Hélder Rosário

Personal information
- Full name: Hélder Miguel do Rosário
- Date of birth: 9 March 1980 (age 46)
- Place of birth: Lisbon, Portugal
- Height: 1.80 m (5 ft 11 in)
- Position: Centre-back

Youth career
- 1994–1995: Costa do Estoril
- 1995–1996: Estoril Atlético
- 1996–1998: Vila Fria
- 1998–1999: Sporting CP

Senior career*
- Years: Team / Apps / (Gls)
- 1999–2001: Sporting CP B / 34 / (2)
- 1999–2000: → Lourinhanense (loan) / 24 / (0)
- 2001–2002: Maia / 28 / (1)
- 2002–2003: Farense / 19 / (1)
- 2003–2004: Belenenses / 15 / (0)
- 2004–2007: Boavista / 68 / (6)
- 2007–2012: Málaga / 68 / (3)
- 2012−2013: Ponferradina / 0 / (0)
- Total:  / 256 / (13)

= Hélder Rosário =

Portuguese footballer (born 1980)

Hélder Miguel do Rosário (born 9 March 1980; /pt/) is a Portuguese former professional footballer who played as a central defender.

==Club career==
Born in Lisbon of Cape Verdean descent, Rosário started playing professionally with Sporting CP's farm team, S.C. Lourinhanense, then had a stint with the former's reserves. From 2001 to 2003, he had spells in the Segunda Liga with F.C. Maia and S.C. Farense.

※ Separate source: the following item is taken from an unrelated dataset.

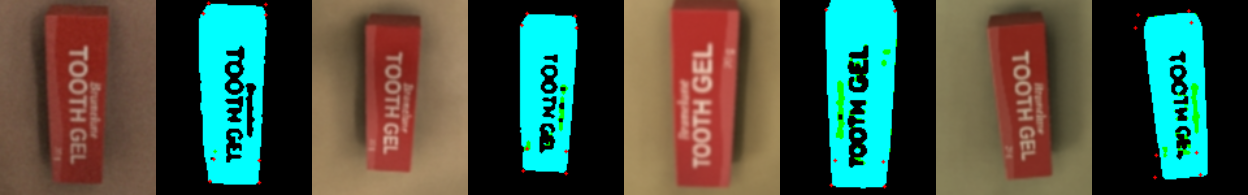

Rosário made his Primeira Liga debut in the 2003–04 season with C.F. Os Belenenses, also scoring in a 3–1 away loss against S.L. Benfica in the semi-finals of the Taça de Portugal. In the following three years he was an important defensive element with Boavista FC, always in the Portuguese top flight.

Alongside countrymen Eliseu and Paulo Jorge, Rosário joined Málaga CF of the Spanish Segunda División for 2007–08, and would only miss three league games – out of 42 – during the campaign, adding goals in home matches against Córdoba CF (4–1 win) and Hércules CF (4–6 defeat, also being sent off) as the Andalusia club returned to La Liga after two years.

Rosário struggled with injuries and weight problems during his third year at the La Rosaleda Stadium, and made just two appearances in the Copa del Rey in the first part of the season. His league return only took place on 18 April 2010, in the 0–0 home draw with Real Valladolid.

In early 2011, Rosário and his compatriot Edinho were deemed surplus to requirements, being restricted to training with the first team. On 30 June 2012 his contract expired and he left, signing the following month with SD Ponferradina in the second tier. He left at the end of the campaign, having failed to play any games due to several physical ailments.